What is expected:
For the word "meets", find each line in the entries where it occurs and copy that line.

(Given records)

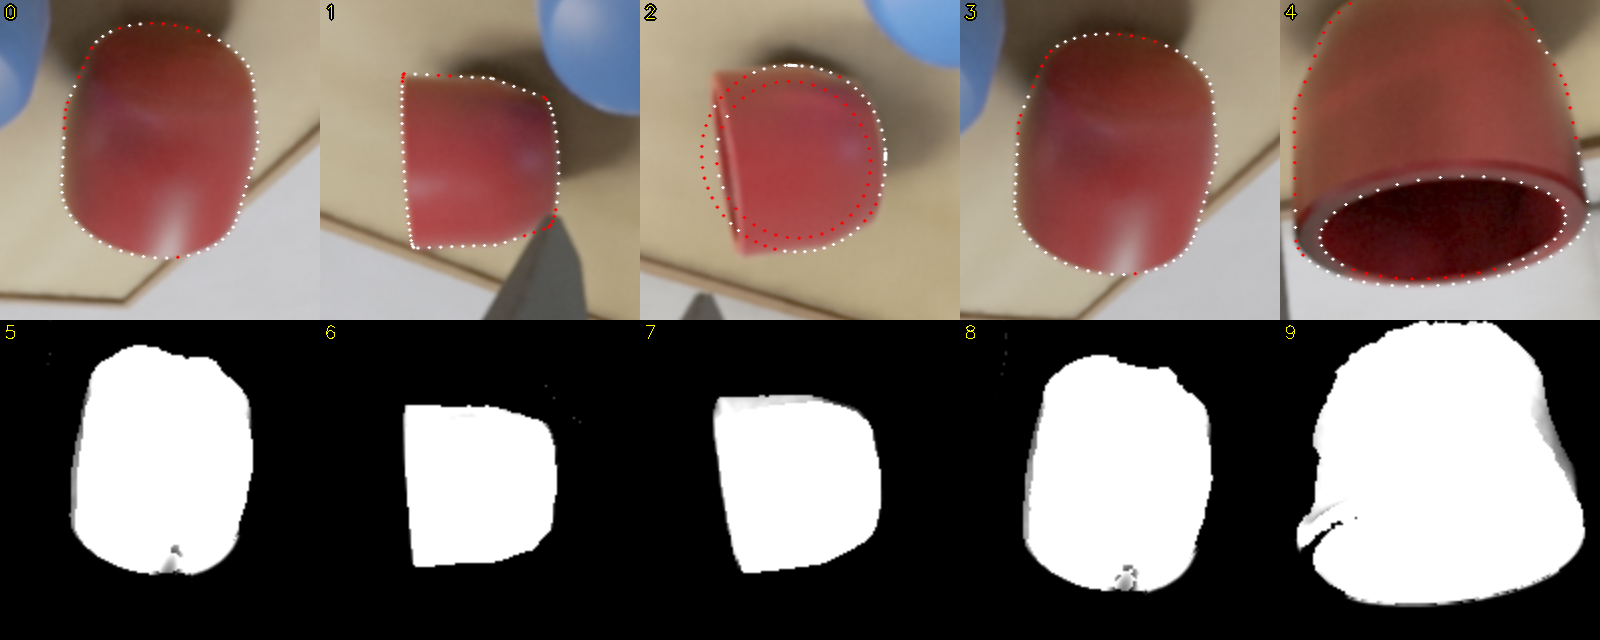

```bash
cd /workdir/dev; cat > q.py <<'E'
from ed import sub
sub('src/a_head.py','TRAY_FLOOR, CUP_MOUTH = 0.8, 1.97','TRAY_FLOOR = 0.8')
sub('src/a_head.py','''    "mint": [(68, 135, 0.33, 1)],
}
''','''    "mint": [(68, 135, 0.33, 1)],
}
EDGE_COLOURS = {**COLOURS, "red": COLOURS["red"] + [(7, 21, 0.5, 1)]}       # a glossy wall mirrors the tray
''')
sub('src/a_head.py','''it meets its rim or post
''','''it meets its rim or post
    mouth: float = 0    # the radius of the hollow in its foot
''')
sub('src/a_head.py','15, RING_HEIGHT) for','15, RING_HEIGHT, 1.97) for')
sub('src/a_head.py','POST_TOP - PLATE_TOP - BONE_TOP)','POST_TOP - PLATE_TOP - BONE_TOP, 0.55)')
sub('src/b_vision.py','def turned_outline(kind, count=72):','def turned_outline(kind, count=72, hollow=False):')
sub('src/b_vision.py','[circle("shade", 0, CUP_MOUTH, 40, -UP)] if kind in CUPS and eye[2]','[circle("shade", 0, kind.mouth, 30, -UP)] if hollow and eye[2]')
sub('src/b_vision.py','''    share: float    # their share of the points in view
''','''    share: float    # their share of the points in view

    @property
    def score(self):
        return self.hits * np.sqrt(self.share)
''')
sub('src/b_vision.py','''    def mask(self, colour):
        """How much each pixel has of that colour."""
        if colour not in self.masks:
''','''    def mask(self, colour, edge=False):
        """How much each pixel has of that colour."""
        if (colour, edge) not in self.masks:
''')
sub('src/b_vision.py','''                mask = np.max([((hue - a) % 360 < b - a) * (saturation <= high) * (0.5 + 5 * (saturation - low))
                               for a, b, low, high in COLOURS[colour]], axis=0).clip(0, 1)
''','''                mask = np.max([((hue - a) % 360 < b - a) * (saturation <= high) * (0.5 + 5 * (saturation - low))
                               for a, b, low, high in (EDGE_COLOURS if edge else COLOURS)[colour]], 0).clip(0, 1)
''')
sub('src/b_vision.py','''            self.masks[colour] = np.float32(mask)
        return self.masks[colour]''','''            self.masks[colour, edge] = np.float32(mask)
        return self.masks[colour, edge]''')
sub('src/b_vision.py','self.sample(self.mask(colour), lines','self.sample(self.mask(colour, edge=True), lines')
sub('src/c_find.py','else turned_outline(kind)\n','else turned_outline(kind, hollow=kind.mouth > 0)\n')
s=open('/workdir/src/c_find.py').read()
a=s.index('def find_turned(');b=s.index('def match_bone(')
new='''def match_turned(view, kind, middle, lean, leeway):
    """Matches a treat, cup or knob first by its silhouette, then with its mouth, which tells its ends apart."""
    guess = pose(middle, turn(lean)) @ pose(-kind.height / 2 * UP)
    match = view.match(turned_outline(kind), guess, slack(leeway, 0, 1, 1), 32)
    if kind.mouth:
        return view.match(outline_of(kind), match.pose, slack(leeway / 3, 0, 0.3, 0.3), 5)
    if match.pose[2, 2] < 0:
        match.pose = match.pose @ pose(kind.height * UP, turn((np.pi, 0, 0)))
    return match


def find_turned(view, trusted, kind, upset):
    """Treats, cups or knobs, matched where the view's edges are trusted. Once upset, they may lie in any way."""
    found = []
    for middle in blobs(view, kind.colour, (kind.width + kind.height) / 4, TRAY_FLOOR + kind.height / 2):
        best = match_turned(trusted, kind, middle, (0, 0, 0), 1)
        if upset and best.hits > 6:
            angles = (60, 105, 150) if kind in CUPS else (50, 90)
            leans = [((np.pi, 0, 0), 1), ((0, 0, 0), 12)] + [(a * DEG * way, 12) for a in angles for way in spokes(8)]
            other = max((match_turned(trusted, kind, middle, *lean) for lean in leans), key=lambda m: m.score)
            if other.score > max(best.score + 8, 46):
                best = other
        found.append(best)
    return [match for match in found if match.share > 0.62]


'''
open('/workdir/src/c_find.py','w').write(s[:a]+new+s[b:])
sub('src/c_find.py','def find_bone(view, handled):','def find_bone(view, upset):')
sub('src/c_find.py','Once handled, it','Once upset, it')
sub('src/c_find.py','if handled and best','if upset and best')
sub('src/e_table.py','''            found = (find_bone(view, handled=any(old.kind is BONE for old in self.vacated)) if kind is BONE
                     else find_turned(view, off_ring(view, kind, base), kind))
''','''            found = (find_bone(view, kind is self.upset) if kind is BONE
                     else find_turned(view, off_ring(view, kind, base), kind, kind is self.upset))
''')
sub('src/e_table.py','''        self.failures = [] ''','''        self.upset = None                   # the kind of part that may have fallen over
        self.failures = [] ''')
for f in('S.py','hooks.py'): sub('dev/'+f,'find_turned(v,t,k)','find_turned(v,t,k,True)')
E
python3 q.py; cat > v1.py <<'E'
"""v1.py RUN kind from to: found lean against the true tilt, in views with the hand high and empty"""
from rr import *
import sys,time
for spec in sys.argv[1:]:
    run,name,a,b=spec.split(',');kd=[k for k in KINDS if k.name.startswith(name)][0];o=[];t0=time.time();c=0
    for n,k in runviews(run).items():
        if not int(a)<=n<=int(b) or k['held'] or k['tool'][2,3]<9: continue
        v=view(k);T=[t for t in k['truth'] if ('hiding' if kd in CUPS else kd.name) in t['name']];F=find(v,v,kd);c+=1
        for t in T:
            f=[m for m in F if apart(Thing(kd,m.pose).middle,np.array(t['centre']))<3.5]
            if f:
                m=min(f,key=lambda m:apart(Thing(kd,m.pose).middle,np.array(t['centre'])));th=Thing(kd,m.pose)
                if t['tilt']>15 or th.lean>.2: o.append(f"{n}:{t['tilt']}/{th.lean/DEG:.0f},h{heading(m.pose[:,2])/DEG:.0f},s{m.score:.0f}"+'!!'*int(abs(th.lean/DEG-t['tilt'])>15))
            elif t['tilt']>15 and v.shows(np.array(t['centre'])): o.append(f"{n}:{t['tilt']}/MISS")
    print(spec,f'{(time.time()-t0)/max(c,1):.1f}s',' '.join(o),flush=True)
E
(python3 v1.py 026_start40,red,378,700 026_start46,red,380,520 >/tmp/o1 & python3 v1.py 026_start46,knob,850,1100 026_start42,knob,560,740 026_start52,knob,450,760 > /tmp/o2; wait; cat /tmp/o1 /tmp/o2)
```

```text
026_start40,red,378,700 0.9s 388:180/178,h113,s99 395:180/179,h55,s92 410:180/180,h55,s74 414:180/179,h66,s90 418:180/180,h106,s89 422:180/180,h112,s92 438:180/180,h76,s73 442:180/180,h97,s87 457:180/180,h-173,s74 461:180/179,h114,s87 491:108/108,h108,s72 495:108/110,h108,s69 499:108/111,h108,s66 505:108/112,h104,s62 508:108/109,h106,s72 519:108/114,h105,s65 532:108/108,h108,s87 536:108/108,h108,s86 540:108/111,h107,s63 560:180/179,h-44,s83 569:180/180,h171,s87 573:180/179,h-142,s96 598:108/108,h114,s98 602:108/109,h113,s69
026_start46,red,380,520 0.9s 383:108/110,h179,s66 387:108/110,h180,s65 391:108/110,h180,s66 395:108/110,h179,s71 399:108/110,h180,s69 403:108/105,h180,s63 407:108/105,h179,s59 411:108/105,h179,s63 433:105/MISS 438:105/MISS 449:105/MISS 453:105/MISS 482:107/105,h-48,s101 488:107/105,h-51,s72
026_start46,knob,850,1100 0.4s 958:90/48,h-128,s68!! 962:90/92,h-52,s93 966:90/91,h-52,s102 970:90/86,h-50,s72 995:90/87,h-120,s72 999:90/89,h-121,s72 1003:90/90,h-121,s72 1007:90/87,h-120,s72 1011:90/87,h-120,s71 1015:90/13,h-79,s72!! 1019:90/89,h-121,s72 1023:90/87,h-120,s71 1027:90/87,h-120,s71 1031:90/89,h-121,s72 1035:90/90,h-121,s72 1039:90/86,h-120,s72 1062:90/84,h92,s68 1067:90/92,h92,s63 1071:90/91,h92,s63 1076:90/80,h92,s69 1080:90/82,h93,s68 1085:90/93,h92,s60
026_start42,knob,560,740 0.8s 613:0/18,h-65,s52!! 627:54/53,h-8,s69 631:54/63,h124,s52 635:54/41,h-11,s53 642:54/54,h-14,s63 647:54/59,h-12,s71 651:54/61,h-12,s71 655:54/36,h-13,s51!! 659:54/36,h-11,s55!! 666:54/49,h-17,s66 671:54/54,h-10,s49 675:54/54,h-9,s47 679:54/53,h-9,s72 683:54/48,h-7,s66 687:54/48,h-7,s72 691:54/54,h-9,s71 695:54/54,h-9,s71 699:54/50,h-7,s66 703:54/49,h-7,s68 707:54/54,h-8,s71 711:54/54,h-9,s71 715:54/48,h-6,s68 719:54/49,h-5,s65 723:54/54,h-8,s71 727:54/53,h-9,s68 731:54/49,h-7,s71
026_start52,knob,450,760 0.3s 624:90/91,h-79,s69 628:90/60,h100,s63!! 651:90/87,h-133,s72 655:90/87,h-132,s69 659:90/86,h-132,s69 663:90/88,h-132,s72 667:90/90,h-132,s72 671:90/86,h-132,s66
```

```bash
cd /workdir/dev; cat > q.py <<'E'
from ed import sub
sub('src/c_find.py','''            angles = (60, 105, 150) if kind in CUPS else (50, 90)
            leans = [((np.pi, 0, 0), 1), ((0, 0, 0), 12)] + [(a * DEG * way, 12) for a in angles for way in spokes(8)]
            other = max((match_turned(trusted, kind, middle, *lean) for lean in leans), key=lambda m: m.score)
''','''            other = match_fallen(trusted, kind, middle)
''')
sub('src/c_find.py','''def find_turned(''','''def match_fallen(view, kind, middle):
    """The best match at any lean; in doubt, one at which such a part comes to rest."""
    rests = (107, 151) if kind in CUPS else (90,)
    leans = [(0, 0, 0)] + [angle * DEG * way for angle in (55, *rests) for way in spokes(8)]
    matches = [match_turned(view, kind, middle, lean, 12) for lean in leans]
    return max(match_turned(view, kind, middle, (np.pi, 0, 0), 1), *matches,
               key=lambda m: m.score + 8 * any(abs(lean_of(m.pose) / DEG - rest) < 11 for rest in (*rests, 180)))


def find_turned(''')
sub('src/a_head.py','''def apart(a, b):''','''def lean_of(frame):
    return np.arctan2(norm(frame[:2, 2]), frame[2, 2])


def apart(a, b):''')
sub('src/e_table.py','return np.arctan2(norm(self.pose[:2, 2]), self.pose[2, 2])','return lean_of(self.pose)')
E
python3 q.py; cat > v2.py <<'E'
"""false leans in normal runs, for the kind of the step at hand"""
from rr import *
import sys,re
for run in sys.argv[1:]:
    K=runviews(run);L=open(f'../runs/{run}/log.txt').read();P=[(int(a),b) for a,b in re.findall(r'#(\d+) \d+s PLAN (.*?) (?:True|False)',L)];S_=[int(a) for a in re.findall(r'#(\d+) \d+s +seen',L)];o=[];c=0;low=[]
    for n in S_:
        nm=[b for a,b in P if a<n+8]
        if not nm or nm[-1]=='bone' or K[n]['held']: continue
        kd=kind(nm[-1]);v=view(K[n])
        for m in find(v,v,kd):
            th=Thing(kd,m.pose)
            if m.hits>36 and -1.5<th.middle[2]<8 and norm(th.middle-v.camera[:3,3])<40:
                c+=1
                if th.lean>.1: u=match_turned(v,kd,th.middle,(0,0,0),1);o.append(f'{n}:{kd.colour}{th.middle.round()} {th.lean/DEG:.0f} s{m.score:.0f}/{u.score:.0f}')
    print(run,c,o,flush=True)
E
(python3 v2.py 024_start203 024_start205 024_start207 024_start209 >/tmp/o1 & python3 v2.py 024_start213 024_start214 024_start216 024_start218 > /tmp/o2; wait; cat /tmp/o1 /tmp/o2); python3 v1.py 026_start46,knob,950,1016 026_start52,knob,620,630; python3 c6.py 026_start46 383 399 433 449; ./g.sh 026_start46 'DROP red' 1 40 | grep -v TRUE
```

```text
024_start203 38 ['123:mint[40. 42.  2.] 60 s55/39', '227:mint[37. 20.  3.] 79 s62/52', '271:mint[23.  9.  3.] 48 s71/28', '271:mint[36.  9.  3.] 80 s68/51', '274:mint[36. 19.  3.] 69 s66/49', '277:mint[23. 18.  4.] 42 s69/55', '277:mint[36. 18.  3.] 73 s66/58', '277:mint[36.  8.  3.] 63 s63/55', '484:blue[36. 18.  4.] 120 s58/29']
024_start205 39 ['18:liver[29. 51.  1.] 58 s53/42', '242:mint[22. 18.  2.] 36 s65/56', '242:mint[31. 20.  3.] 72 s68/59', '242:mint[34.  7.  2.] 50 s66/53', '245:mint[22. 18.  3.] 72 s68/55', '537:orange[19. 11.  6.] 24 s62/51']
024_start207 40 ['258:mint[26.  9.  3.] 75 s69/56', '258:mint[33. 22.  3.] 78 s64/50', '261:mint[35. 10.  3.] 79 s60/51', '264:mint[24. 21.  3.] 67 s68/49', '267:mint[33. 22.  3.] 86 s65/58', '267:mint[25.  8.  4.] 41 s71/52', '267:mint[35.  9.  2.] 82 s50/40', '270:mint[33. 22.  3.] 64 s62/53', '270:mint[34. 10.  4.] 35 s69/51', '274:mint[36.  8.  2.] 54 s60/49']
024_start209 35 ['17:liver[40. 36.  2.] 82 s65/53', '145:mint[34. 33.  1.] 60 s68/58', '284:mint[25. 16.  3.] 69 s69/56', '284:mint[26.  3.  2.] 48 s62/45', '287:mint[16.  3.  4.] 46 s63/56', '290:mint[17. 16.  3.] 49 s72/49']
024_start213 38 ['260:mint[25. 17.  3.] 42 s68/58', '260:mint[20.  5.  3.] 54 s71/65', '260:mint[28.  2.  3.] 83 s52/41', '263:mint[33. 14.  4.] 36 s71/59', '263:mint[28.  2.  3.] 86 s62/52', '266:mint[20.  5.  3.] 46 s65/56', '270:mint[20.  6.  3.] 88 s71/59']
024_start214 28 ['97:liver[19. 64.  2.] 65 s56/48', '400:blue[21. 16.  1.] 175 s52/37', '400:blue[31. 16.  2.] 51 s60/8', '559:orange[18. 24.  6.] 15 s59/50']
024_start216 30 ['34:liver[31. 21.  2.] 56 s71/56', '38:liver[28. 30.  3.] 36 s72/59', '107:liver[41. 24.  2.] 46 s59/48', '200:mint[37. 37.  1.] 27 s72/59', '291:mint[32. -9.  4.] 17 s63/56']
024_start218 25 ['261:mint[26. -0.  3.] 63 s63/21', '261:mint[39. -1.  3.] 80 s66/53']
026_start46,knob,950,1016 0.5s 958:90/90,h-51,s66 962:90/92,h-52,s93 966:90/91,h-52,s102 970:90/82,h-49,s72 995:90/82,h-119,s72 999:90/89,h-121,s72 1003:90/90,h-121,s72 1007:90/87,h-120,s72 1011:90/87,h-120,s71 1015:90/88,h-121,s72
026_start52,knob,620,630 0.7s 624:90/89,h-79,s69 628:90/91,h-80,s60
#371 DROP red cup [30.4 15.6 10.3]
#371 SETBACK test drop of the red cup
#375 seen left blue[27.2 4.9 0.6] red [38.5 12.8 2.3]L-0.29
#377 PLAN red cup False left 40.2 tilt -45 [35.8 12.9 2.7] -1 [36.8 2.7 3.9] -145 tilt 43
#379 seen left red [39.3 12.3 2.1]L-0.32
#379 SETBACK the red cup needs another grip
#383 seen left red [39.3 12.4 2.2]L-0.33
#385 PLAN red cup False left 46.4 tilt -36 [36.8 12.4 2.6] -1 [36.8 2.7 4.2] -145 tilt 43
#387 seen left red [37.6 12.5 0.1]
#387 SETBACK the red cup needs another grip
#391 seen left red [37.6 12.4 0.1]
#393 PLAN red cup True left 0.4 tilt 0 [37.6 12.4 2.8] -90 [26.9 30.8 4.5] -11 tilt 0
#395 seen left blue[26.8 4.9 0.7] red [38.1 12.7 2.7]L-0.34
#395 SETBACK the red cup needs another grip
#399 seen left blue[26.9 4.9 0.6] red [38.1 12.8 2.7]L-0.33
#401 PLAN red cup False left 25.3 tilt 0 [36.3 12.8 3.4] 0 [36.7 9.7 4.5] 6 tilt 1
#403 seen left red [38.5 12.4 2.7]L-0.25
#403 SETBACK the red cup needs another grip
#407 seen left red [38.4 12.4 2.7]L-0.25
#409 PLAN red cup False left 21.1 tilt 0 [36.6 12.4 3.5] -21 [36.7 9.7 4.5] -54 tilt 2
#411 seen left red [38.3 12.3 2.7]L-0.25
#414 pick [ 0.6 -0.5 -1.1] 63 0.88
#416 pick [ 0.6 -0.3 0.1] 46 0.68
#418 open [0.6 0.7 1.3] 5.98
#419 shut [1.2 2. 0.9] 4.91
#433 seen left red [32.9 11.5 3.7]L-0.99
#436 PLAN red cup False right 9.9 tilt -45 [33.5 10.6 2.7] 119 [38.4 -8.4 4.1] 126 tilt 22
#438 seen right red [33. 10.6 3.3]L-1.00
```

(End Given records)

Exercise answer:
sub('src/a_head.py','''it meets its rim or post
''','''it meets its rim or post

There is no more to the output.